Baseline results from a longitudinal study of 235 MSM (men who have sex with men) living with HIV, aged 18 to 50, attending an HIV clinic at the Chelsea & Westminster Hospital in London, have found that 29% had clinically defined mood disorders (depression or anxiety) and that, of those who did not, 14% had evidence of significant neurocognitive impairment as defined by a brief neurocognitive screen (BNCS).
The study found, once subjects with mood disorders were screened out, that there was no correlation between self-reported neurocognitive symptoms – such as memory loss – and actual symptoms as detected by the BNCS. There was somewhat better correlation, however, with symptoms reported by friends.
Only a minority of those found symptomatic by the screen have so far been referred for full neuropsychiatric testing and only half of those attended for it.
The study is ongoing, with BNCS testing again six to twelve months after the initial screen, and results compared to a control group of 30 gay, HIV-negative, GUM clinic attendees.
Study subjects were assessed for medical history, current and lowest-ever CD4 count, current and highest-ever viral load, antiretroviral therapy (ART) and drug, tobacco and alcohol use.
Mood disorders are strongly correlated with neurocognitive impairment, both because they can mimic brain impairment (so including people with mood disorders would tend to exaggerate the prevalence of brain impairment), and because people can develop depression or anxiety in response to neurocognitive symptoms (which might lead to underestimating it). People complaining of poor memory were also eliminated from the study as this is not well correlated with HIV-associated neurocognitive disorder.
Once 59 men (28.8% of the total) were excluded for these reasons, the remaining 144 were given three computer-based tests that assessed rapidity of cognitive function and decision-making (executive) ability. Although 97 (67%) had at least one abnormal score on one of the tests, this does not define impairment: it was defined as either having at least two out of three scores within the lowest one-sixth of average group scores or having one score within the lowest 5% of average group scores.

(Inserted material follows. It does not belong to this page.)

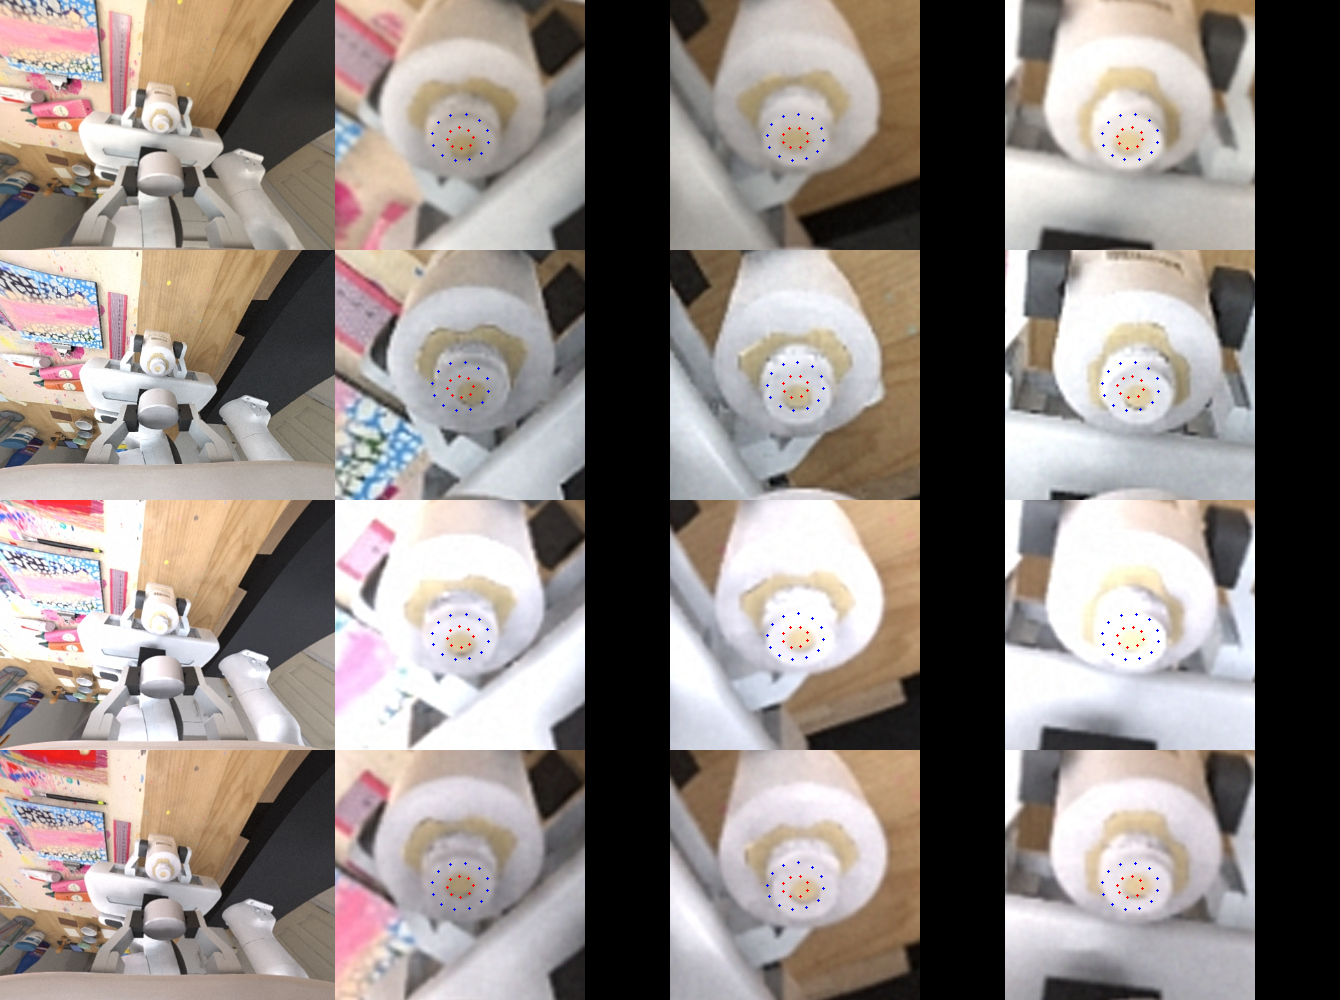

One limitation of this study is that it compared scores within the group rather than with the general population, but the researchers said that results so far did not appear to differ significantly from general-population scores with comparable groups.
To assess the specificity of the BNCS screen, subjects were also given the International HIV Dementia Screen (IHDS), another, more specific. questionnaire-based test. Agreement between the two was relatively good, with only 15% assessed as abnormal by the BNCS having normal results on the IHDS.
Older men were more likely to have abnormal BNCS scores: the average age of those with normal and abnormal scores was 41 and 44 respectively, and 50% of those with an abnormal BNCS result were over 44.
Self-reporting of symptoms did not correlate with abnormal BNCS results. Thirty-five per cent of those with abnormal results reported symptoms of possible neurocognitive impairment, but so did 32% of those with normal results. In contrast, 30% of those whose friends had reported observing symptoms had abnormal results, but only 13% of those who had normal results – so reports of symptoms by others may have more reliability.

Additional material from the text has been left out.